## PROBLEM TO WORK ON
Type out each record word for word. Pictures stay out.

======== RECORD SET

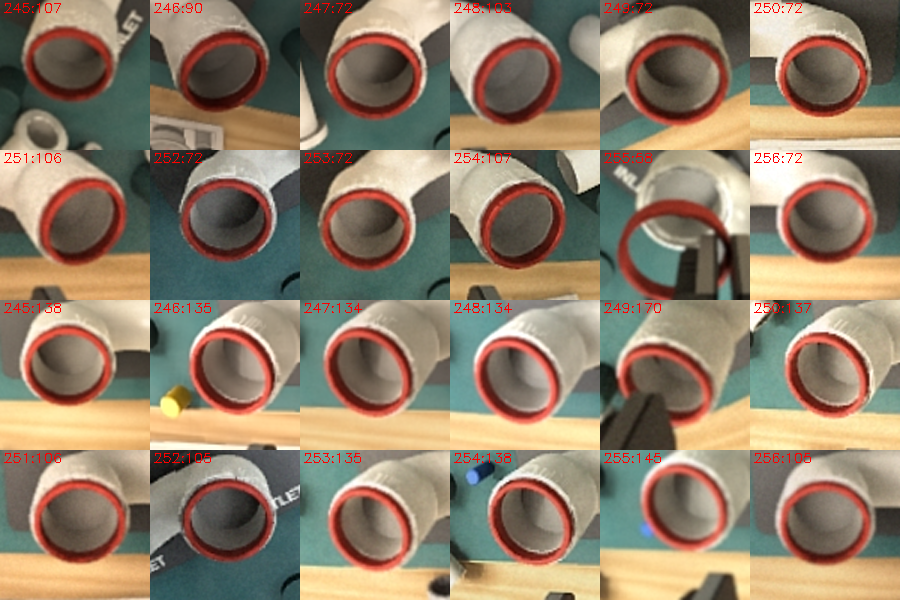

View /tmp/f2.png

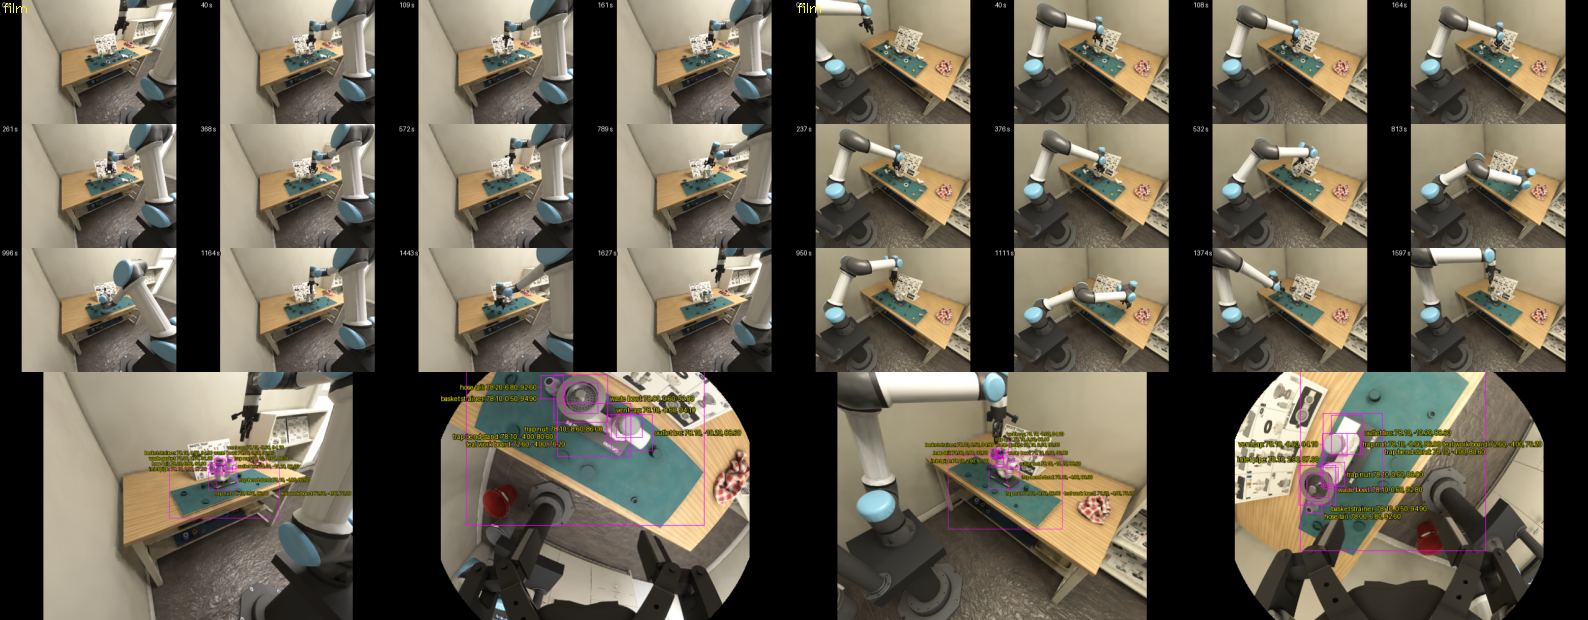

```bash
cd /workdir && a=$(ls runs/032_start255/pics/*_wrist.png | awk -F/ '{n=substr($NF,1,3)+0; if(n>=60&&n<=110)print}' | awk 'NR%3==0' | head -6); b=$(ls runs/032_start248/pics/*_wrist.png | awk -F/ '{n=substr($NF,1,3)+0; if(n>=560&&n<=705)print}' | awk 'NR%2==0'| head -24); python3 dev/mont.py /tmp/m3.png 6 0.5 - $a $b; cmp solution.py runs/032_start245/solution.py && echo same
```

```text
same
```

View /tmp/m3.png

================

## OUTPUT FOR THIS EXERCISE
View /tmp/f2.png


```bash
cd /workdir && a=$(ls runs/032_start255/pics/*_wrist.png | awk -F/ '{n=substr($NF,1,3)+0; if(n>=60&&n<=110)print}' | awk 'NR%3==0' | head -6); b=$(ls runs/032_start248/pics/*_wrist.png | awk -F/ '{n=substr($NF,1,3)+0; if(n>=560&&n<=705)print}' | awk 'NR%2==0'| head -24); python3 dev/mont.py /tmp/m3.png 6 0.5 - $a $b; cmp solution.py runs/032_start245/solution.py && echo same
```

```text
same
```

View /tmp/m3.png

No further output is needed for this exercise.